In 2007, Professor Robert O. Gjerdingen released "Music in the Galant Style", a scholarly look at the music of the 18th century. It revealed important insights into the famed Neapolitan conservatories that graduated some of the most famous musicians of the 18th century.

The Italian Neapolitan Partimento tradition was well known in Europe during the golden age of Classical music and was a popular model of music instruction. Students of the Italian Naples conservatories were grilled in partimenti, solfeggio, written counterpoint and keyboard training. Some examples of the influence of the Neapolitan school:

Giovanni Paisiello (1740 – 1816)

The great Naples-trained opera composer Giovanni Paisiello was hired by Catherine the Great to work in Russia.


Joseph Haydn studied privately with Nicola Porpora, a famous Neapolitan trained composer and singer, and learned the "true fundamentals of composition".


The Paris Conservatory was founded modeled after the conservatories of Naples.

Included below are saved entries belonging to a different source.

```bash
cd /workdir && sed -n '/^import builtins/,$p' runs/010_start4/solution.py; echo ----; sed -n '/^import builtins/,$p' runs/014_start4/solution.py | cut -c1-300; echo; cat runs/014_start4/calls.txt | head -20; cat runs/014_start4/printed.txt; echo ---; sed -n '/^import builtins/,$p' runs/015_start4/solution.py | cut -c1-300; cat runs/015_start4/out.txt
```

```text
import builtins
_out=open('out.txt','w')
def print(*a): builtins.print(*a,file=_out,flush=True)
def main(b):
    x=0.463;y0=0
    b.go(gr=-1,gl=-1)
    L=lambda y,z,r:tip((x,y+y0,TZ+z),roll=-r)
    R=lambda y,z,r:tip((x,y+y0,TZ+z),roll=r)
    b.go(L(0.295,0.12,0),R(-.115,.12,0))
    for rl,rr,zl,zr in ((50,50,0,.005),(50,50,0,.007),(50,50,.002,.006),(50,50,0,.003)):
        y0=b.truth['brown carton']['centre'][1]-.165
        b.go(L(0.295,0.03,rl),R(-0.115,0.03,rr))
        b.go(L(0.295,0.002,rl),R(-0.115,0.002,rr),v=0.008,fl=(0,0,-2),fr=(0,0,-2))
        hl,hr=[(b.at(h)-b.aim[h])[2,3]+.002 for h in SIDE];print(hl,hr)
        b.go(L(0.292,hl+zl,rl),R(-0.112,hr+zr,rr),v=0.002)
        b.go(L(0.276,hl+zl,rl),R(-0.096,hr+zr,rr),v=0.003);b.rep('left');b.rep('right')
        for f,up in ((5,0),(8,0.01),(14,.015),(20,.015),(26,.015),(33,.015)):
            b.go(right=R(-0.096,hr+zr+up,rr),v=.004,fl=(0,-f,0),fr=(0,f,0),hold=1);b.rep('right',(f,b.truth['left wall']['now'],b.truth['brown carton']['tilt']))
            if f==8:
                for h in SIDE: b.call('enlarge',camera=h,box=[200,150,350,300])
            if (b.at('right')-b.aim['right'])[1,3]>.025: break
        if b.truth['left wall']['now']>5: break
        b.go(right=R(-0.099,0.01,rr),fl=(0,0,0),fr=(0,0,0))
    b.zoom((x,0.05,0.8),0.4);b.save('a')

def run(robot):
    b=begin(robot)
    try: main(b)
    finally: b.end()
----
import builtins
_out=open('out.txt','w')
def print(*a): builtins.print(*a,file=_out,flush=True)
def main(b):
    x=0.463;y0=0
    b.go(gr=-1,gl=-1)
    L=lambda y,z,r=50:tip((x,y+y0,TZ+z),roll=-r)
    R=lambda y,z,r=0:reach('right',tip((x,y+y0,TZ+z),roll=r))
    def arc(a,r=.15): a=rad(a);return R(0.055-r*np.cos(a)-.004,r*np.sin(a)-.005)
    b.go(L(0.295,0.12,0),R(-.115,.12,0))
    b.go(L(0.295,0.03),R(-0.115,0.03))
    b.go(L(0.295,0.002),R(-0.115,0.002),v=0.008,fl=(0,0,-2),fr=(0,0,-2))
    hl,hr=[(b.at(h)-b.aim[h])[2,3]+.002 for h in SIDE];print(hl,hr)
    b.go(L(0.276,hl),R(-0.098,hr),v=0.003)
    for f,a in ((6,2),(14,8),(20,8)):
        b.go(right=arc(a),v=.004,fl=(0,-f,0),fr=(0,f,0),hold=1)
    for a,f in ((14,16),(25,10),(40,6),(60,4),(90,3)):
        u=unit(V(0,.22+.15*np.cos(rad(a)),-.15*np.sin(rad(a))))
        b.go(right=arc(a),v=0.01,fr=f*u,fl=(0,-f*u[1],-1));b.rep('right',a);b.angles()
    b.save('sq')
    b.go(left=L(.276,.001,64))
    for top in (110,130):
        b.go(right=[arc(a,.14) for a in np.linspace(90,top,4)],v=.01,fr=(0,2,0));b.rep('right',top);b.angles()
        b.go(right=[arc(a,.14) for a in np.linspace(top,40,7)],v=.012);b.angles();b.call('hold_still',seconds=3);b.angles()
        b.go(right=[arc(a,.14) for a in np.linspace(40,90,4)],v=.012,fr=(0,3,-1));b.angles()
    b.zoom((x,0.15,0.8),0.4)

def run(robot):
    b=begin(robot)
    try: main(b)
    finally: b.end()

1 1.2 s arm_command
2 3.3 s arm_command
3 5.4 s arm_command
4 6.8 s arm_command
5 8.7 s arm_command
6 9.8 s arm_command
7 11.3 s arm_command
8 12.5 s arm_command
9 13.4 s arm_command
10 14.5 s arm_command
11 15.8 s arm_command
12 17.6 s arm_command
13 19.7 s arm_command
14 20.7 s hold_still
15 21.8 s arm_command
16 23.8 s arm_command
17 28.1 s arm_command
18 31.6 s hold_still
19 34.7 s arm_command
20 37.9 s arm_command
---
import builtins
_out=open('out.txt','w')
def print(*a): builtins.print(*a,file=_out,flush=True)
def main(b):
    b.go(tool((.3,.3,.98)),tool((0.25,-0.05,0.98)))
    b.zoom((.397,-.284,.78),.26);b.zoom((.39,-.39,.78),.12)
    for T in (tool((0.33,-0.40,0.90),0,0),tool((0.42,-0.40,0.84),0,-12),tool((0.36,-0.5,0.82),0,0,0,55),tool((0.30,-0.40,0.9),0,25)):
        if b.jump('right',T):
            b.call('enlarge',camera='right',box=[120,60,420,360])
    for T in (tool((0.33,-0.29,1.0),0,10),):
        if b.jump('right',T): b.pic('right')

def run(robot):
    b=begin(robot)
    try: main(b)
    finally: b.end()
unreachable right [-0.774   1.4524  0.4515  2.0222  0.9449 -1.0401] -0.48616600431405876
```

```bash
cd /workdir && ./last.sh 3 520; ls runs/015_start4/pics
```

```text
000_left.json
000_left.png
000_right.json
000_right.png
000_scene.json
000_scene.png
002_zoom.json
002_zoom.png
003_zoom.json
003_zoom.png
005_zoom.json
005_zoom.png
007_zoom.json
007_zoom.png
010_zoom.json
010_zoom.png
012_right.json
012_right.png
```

Even modern atonal composer, Luciano Berio, studied Fenaroli partimenti exercises in his youth. Fedele Fenaroli was a famous Neapolitan teacher who's collection of partimenti were widely sold throughout Europe.


So as you can seen, the Italian connection was extensive and far more prevalent than musicologists realized in recent years.


If all this information intrigues you, I invite you to listen to the following 7 interviews with the most influential people in this exciting movement, known as partimento, from the Nikhil Hogan Show.

One of the main people in this revolutionary movement is the great scholar Professor Giorgio Sanguinetti who released the excellent monograph on the subject, "The Art of Partimento", released in 2012.

Another very important figure in the movement is Professor Peter van Tour, who's dissertation became a book, "Counterpoint and Partimento", takes a really close look at how the students of Naples studied written counterpoint.

Professor Marco Pollaci gives great insights into Opera of the 19th century, and how the Partimento tradition influenced the course of Opera past after Galant ("Classical") era. He also runs the Facebook Group, "The Art of Partimento".

Superstar teacher Tobias Cramm is definitely worth listening to because of the amazing students he has taught such as the famous prodigy, Alma Deutscher. His students receive a rigorous training in Partimento and Galant Schema, and the products are amazing!

Professor John Mortensen is a wonderful improviser and eloquent teacher. A master at improvising fugues and the partimento tradition, Professor Mortensen has done much for the movement, exposing many people to it and is releasing an exciting book with Oxford University Press, "The Pianist’s Guide to Classical Improvisation".

Finally, Dr. Johnandrew Slominski is a widely admired improviser and teacher.

Many more great partimento-specific guests will be coming onto the Nikhil Hogan Show in the future so subscribe for more interviews!

In many ways, partimento is very similar to learning music like a jazz musician. The parallels are very fascinating and here at Songbird we want to connect the old working traditions with newer styles. Ultimately, we want our students to compose and improvise music in all styles, not just classical music. Partimento helps explain why many of the great classical composers were often very good improvisers and so individual in their creativity.